Bonaventure, ou le Cupidon réincarné
@James E. Snicket



« Ouais, pas mal ! Donne-moi du désir, vas-y. Oh ouais ! Et du mystère, vas-y, donne-moi du mystère. Ouuuuh... »

À ce stade, une petite explication s’impose. Au cours des douze derniers mois, Bonaventure avait présenté quatre-vingt-treize femmes à son cousin James. Quatre-vingt-treize. Et aucune n’avait trouvé grâce à ses yeux. Pas une. Pourtant il se donnait du mal pour organiser les rencontres, pour varier les ambiances, pour aider les filles à se montrer sous ce qu’il imaginait être leur meilleur jour, mais rien n’y faisait. James restait hermétique à la moindre de ses tentatives. Alors bien sûr, sur un tel échantillon il y avait forcément des ratés, mais il était évident qu’il y mettait de la mauvaise volonté. Par exemple, il aurait juré que la dernière prétendante était la bonne. Il jurait à chaque fois, mais là c’était différent. Il avait eu un si bon feeling.

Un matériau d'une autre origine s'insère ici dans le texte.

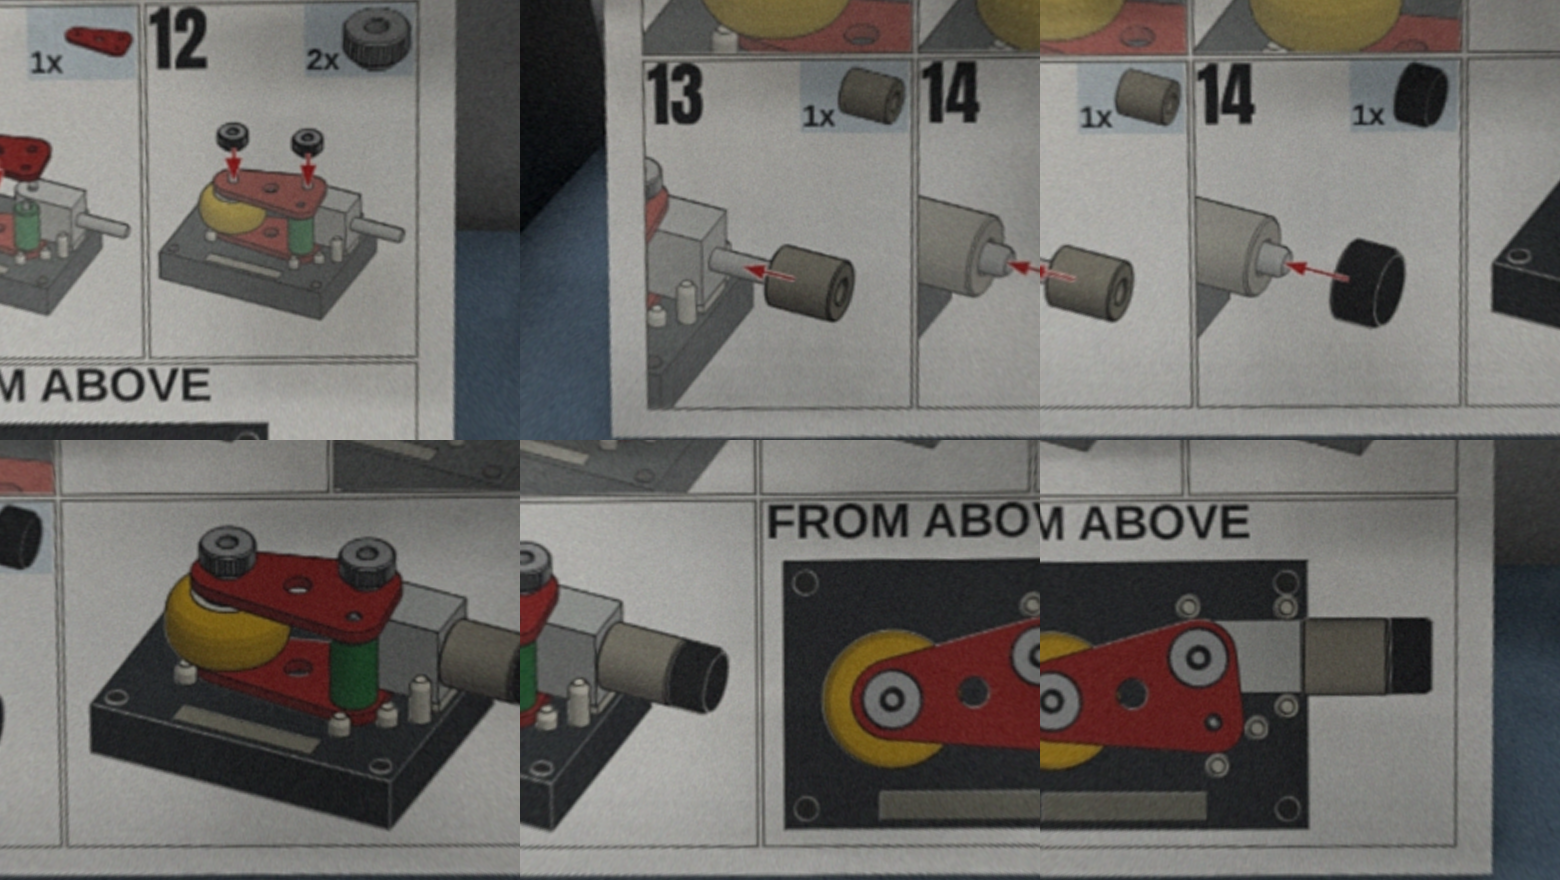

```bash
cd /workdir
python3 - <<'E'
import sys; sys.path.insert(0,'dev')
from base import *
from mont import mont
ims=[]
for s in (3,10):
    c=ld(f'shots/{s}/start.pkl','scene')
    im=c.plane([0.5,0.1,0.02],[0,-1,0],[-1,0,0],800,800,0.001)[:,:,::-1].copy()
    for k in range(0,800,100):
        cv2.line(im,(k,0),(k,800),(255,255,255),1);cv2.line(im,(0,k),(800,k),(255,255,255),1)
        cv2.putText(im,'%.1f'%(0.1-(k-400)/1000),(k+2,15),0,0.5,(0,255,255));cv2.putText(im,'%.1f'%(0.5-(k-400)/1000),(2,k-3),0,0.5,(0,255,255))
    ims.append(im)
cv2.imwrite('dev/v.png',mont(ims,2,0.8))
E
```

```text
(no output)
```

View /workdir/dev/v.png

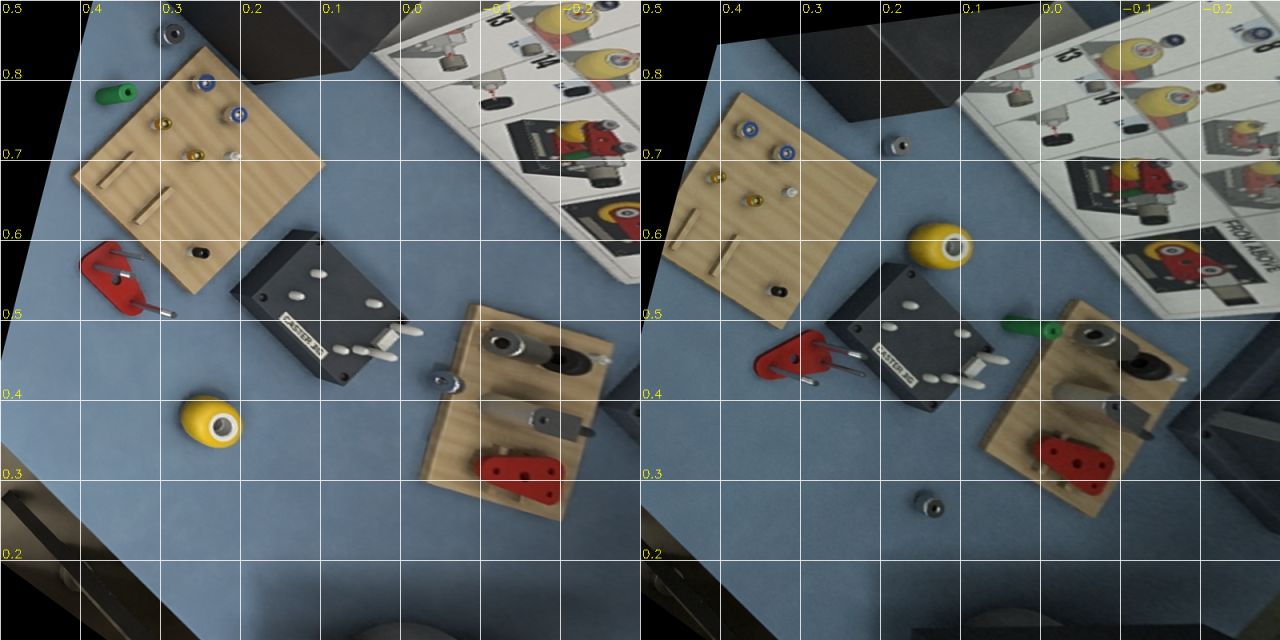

Elle s’appelait Meghan. Sans le h, s’empressa-t-elle aussitôt d’ajouter. Elle s’appelait donc Megan, et à cette rigueur toute orthographique Bonaventure reconnut immédiatement en elle une littéraire. Comme beaucoup des filles qu’il rabattait vers James, à défaut d’une expression plus élégante pour décrire la noble mission qui consistait à vouloir apporter à son cousin bonheur, amour et quelques décharges ponctuelles d’ocytocine, Bonaventure avait rencontré Megan au White Horse. Elle avait commandé un Cosmopolitan, il s’était emmêlé les guibolles et lui avait servi un Balalaïka, l’erreur classique du barman surmené. Loin de lui en tenir rigueur, elle s’était au contraire sentie flattée, comme s’il avait voulu retranscrire l’essence de sa personnalité en deux alcools et un jus de fruit. Bref, ils étaient faits pour tomber l’un sur l’autre.

Par la suite ils avaient parlé de tout (trois fois rien) et de rien (surtout). Ils s’étaient par exemple découvert une passion commune pour les Mancuniens à Cancun, et ce fut cette révélation qui incita Bo à lui présenter James, car elle lui remémora le péplum que celui-ci l’avait forcé à regarder la semaine dernière, Spartacus. Le parallèle étant, au gré des court-circuit qui opéraient à longueur de journée dans son cerveau malade, évident : des mecs en slip qui se chamaillent dans le sable. Sauf que là il y avait également des filles. Un péplum féministe, 2.0 en quelque sorte.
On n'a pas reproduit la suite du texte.